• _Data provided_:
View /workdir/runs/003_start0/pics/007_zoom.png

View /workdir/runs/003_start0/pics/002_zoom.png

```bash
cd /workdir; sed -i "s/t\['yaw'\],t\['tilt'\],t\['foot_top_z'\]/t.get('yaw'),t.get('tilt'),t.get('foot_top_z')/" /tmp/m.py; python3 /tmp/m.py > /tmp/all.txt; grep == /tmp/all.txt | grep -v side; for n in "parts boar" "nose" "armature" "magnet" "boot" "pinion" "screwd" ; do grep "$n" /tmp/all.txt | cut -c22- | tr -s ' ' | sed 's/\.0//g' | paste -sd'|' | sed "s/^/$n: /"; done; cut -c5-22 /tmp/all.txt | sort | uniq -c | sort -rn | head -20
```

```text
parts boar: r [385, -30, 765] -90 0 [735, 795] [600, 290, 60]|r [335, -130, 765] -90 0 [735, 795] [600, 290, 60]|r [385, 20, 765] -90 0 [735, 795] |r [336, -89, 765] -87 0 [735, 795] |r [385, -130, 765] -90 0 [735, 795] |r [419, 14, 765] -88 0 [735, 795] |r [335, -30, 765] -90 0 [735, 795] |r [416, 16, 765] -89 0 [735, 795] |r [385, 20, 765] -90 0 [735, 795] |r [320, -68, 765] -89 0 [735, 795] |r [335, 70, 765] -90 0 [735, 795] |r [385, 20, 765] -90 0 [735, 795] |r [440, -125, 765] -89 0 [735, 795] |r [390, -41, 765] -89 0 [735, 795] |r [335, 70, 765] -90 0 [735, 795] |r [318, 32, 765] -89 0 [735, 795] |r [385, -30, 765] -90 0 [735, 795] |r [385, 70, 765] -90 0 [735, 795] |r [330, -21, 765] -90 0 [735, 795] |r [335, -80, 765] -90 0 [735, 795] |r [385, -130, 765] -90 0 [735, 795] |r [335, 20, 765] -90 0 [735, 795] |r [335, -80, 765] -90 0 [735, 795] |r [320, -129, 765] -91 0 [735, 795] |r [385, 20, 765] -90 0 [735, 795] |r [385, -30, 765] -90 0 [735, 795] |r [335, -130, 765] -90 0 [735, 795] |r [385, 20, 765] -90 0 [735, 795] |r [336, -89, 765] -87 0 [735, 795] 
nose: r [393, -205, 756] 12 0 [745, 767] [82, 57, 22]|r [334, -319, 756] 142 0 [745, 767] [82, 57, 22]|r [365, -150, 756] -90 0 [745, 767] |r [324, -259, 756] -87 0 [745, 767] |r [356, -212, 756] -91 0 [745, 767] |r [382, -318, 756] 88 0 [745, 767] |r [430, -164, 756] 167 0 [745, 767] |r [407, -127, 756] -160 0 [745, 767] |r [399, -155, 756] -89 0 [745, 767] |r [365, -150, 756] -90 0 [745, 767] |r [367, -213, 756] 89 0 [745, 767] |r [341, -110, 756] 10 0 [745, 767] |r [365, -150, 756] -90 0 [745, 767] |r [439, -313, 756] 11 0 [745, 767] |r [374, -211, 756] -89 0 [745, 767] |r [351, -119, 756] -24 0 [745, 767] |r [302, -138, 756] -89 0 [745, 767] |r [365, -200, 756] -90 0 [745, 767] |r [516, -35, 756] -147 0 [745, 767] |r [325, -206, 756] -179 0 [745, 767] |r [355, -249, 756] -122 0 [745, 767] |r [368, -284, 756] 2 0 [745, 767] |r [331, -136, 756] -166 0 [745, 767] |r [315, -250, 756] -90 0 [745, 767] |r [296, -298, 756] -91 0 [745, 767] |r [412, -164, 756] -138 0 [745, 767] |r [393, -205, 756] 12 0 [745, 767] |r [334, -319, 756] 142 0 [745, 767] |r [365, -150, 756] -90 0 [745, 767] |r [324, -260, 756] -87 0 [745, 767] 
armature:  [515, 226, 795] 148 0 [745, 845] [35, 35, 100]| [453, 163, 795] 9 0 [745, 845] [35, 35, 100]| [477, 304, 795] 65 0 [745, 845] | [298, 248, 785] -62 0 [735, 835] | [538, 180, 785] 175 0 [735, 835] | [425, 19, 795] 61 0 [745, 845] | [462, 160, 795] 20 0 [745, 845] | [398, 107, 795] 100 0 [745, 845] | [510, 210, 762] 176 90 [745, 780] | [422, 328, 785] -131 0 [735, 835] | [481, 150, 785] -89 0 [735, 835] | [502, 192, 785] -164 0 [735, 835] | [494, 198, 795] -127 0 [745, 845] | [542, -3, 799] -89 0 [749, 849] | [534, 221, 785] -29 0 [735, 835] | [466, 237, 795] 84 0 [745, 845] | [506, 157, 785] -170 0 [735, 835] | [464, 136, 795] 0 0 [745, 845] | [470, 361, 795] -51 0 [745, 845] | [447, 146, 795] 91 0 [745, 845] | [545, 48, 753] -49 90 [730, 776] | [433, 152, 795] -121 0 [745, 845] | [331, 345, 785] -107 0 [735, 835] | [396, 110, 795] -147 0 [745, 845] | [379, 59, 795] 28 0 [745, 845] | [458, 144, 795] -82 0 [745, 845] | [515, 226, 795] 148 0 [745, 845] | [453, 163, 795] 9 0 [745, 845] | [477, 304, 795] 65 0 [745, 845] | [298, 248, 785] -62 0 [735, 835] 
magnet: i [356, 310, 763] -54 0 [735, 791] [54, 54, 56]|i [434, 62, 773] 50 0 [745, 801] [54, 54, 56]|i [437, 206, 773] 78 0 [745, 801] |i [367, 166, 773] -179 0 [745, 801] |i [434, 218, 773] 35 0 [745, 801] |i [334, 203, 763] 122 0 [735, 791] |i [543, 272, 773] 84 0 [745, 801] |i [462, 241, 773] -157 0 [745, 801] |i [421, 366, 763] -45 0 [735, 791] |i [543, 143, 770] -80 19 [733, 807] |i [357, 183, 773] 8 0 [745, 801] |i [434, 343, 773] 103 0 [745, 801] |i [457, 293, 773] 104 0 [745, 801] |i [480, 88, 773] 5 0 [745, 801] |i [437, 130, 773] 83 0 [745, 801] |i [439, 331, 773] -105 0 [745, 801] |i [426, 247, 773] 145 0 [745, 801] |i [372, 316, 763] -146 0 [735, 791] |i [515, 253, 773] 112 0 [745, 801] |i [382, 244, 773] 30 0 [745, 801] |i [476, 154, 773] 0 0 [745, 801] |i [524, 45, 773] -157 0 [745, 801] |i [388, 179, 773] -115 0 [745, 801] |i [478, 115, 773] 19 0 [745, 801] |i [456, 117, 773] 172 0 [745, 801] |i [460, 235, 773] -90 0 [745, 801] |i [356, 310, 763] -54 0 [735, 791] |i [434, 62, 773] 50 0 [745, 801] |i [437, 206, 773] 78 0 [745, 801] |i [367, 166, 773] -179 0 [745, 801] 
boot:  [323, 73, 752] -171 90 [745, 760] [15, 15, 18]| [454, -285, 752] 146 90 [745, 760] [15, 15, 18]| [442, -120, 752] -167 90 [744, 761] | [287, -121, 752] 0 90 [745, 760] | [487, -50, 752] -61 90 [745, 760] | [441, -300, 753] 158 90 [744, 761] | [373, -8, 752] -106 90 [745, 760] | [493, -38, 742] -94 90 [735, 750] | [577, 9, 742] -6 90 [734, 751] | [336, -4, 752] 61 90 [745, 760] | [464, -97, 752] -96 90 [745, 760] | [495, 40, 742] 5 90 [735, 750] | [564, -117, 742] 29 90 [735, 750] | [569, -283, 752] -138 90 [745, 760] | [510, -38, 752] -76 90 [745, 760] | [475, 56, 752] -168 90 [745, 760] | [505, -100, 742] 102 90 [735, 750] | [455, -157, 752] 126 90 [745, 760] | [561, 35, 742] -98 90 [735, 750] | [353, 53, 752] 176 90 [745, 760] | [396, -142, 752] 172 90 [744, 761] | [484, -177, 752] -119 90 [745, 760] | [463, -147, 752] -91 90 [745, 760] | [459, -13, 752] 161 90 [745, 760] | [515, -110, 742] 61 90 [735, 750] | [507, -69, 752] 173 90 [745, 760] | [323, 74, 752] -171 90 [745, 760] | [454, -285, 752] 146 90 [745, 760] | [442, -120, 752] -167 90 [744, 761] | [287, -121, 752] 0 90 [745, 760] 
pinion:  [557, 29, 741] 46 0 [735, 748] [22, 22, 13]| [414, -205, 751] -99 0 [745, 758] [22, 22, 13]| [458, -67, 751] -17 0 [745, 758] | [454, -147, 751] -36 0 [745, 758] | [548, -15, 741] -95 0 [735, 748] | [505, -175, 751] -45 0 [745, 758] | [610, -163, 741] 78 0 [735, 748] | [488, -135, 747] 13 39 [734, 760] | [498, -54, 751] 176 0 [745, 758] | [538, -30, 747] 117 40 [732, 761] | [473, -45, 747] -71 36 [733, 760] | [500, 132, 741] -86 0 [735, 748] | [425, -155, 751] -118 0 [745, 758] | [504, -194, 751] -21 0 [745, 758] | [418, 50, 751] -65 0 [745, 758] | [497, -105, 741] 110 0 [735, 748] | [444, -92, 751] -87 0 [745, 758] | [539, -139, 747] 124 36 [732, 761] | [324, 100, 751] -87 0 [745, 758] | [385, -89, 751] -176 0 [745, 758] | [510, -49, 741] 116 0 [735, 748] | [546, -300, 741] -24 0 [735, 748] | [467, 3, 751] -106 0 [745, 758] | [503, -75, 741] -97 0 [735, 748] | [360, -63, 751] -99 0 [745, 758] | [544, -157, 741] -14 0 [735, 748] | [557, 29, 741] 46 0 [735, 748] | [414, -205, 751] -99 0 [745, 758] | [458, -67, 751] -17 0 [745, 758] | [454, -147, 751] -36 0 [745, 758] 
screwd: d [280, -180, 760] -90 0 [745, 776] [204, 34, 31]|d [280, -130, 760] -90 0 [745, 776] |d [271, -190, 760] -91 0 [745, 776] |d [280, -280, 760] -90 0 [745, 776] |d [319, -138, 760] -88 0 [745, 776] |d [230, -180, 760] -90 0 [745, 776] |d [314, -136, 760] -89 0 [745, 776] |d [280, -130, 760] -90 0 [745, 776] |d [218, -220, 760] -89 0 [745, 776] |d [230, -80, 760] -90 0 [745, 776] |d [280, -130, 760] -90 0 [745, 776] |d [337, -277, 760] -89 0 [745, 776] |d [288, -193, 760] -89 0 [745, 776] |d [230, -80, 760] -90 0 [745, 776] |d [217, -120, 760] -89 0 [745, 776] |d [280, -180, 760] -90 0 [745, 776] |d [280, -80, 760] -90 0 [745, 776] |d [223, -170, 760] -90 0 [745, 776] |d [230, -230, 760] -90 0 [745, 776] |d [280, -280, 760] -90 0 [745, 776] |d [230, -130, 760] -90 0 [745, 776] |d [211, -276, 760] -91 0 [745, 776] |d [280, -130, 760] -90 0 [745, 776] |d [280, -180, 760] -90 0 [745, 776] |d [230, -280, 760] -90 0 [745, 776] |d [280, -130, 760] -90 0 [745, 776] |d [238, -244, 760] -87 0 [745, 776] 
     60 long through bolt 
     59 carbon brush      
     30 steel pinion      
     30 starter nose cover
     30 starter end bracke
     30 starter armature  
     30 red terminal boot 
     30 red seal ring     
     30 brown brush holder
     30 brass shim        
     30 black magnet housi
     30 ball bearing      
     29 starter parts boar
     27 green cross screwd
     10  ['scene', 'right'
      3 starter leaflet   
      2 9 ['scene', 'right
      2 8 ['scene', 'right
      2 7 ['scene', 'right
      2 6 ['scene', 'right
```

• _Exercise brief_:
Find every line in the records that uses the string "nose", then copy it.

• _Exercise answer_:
cd /workdir; sed -i "s/t\['yaw'\],t\['tilt'\],t\['foot_top_z'\]/t.get('yaw'),t.get('tilt'),t.get('foot_top_z')/" /tmp/m.py; python3 /tmp/m.py > /tmp/all.txt; grep == /tmp/all.txt | grep -v side; for n in "parts boar" "nose" "armature" "magnet" "boot" "pinion" "screwd" ; do grep "$n" /tmp/all.txt | cut -c22- | tr -s ' ' | sed 's/\.0//g' | paste -sd'|' | sed "s/^/$n: /"; done; cut -c5-22 /tmp/all.txt | sort | uniq -c | sort -rn | head -20
nose: r [393, -205, 756] 12 0 [745, 767] [82, 57, 22]|r [334, -319, 756] 142 0 [745, 767] [82, 57, 22]|r [365, -150, 756] -90 0 [745, 767] |r [324, -259, 756] -87 0 [745, 767] |r [356, -212, 756] -91 0 [745, 767] |r [382, -318, 756] 88 0 [745, 767] |r [430, -164, 756] 167 0 [745, 767] |r [407, -127, 756] -160 0 [745, 767] |r [399, -155, 756] -89 0 [745, 767] |r [365, -150, 756] -90 0 [745, 767] |r [367, -213, 756] 89 0 [745, 767] |r [341, -110, 756] 10 0 [745, 767] |r [365, -150, 756] -90 0 [745, 767] |r [439, -313, 756] 11 0 [745, 767] |r [374, -211, 756] -89 0 [745, 767] |r [351, -119, 756] -24 0 [745, 767] |r [302, -138, 756] -89 0 [745, 767] |r [365, -200, 756] -90 0 [745, 767] |r [516, -35, 756] -147 0 [745, 767] |r [325, -206, 756] -179 0 [745, 767] |r [355, -249, 756] -122 0 [745, 767] |r [368, -284, 756] 2 0 [745, 767] |r [331, -136, 756] -166 0 [745, 767] |r [315, -250, 756] -90 0 [745, 767] |r [296, -298, 756] -91 0 [745, 767] |r [412, -164, 756] -138 0 [745, 767] |r [393, -205, 756] 12 0 [745, 767] |r [334, -319, 756] 142 0 [745, 767] |r [365, -150, 756] -90 0 [745, 767] |r [324, -260, 756] -87 0 [745, 767] 
     30 starter nose cover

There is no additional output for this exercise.